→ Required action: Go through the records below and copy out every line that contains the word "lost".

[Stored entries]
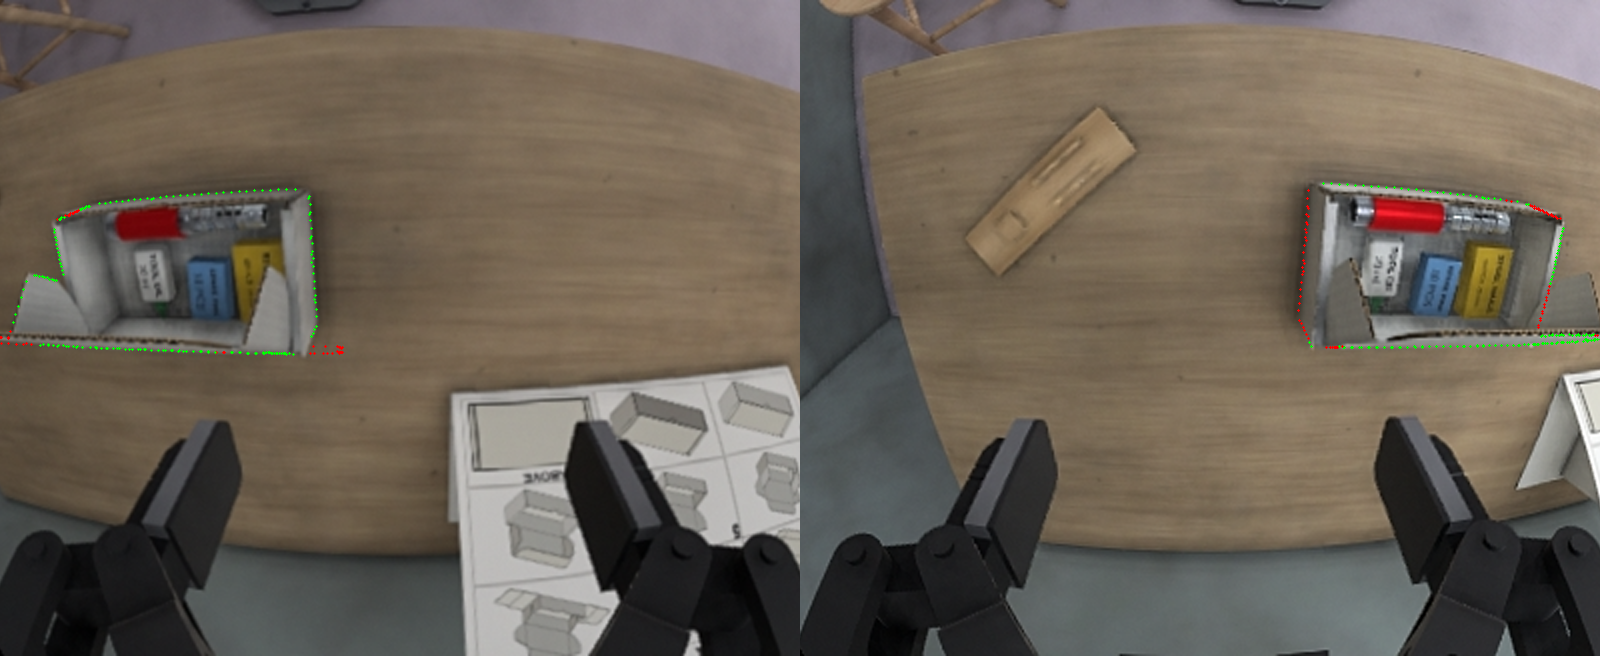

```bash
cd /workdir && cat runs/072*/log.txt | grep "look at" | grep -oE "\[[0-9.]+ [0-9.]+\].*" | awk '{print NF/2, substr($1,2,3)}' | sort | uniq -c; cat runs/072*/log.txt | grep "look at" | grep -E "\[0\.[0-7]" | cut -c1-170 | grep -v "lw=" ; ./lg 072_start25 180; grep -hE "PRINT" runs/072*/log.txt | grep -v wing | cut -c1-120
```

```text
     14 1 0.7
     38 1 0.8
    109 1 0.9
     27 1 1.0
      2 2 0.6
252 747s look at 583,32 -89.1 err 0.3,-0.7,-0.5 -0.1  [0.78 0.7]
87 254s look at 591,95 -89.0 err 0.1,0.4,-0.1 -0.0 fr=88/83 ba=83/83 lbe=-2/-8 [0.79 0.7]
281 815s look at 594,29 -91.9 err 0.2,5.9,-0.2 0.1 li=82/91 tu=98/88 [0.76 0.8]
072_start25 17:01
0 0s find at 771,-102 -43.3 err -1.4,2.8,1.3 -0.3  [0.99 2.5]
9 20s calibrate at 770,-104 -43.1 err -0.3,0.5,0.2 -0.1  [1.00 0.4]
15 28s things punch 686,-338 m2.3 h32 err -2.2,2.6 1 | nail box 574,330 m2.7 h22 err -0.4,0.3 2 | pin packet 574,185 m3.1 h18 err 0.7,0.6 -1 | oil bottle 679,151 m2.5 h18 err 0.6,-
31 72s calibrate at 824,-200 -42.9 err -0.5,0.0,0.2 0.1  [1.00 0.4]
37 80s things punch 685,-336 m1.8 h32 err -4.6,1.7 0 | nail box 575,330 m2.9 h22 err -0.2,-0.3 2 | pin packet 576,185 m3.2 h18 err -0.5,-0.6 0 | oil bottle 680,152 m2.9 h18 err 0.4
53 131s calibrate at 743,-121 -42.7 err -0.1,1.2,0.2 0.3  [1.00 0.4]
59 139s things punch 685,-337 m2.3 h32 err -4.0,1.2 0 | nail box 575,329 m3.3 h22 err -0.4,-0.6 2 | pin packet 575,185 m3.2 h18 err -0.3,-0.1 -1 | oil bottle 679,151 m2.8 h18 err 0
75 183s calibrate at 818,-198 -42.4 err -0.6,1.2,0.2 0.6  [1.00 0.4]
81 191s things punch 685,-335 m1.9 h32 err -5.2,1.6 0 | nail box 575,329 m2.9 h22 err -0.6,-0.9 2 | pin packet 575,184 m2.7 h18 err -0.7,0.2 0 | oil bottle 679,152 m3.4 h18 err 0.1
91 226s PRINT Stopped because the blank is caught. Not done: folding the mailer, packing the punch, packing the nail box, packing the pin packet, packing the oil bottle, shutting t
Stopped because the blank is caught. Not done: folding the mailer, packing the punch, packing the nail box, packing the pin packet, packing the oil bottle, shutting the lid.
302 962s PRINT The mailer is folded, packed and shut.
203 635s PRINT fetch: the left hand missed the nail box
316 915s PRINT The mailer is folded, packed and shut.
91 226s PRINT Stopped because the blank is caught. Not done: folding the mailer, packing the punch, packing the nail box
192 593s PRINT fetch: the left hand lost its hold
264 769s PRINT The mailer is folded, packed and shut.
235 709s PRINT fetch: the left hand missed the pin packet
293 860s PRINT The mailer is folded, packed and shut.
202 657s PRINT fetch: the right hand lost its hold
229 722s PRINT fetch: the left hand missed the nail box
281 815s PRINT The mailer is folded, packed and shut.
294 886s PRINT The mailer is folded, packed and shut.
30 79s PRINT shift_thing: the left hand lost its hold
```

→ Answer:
192 593s PRINT fetch: the left hand lost its hold
202 657s PRINT fetch: the right hand lost its hold
30 79s PRINT shift_thing: the left hand lost its hold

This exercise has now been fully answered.